The most obvious possibility is airplanes, but Hou said most planes wouldn’t need to fly at a steep enough angle to make bumpy wings useful.

“More advanced technologies are more likely to encounter the extreme conditions needed to get stall,” he added. For example, the principle might be applied to underwater autonomous vehicles – particularly auto-submarines that need to explore tight areas such as coral reefs.

The design could also be of interest in specialty racing sail boats, where a scalloped rudder might allow for sharper turns, or in helicopter propellers, he said.

“Helicopters experience a wide range of operating conditions that may push the limits,” Hou said. He is currently working on a project to examine the effect of bumps for propeller efficiency.

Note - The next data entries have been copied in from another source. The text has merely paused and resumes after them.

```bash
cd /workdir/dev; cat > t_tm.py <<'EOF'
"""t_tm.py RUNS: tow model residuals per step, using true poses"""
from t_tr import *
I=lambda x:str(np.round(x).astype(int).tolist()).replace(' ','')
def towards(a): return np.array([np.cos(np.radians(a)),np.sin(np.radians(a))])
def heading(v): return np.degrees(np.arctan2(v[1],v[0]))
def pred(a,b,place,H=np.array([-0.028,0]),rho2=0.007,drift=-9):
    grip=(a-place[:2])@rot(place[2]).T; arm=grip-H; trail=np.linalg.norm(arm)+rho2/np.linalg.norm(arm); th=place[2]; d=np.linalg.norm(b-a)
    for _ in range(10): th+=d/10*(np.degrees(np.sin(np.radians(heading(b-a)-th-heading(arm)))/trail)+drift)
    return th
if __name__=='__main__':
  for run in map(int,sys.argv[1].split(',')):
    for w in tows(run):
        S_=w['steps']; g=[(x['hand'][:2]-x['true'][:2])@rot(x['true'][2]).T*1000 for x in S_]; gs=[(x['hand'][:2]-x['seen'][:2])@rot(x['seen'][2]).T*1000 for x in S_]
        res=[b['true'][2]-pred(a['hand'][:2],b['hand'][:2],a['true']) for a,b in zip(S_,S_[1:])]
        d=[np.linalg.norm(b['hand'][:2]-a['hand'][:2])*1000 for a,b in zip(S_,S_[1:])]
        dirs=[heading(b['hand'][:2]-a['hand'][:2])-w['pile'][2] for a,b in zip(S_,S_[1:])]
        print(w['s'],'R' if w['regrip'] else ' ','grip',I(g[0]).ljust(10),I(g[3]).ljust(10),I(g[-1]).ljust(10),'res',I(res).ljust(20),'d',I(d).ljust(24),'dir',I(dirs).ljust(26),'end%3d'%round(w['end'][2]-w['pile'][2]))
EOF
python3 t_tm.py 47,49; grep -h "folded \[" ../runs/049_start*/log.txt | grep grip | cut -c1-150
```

The Pratt fellow program has offered more than just research opportunities, Hou pointed out. For example, he’s also gained valuable experience through presentations and personal interaction with faculty members and other accomplished people in the field, he said.

Hou recalled that at one such poster presentation for the Pratt Board of Visitors, he talked to someone who had been trained as a pilot and was intrigued by the counterintuitive benefits of the leading edge tubercles on whale flippers.

“It turned out it was Mr. Pratt,” he said, the son of Edmund Pratt Jr. for whom the Pratt School is named. “That’s an example of the kind of interaction that the fellows program makes possible.”

Despite his accomplishments, Hou will be the first to tell you, for him college isn’t all about studies. His intramural football team won the undergraduate championship two years in a row, a fact he takes pride in.

“I made a conscious decision not to push too hard and to enjoy my time at Duke and all it had to offer – in an academic and a social sense.”

Hou thinks he is likely to go on to medical school, but plans to take a year or two after graduation to expand his research experience in aerodynamics into the biomedical arena, where he would like to study cancer or the immune system. He expects that the rising need for sophisticated computational biology -- a result of the Human Genome Project and other advances that have led to an explosion of information about gene pathways and their interactions -- will make his engineering skills an asset.

“The strong shift to computational biology requires a lot of modeling and programming,” Hou said. “The future of medicine lies in the ability to break down specific pathways in the cell and then go beyond the molecular or cellular level to the level of entire organisms. Modeling is going to play a huge part in the ability to cure disease and understand fully how body systems react.”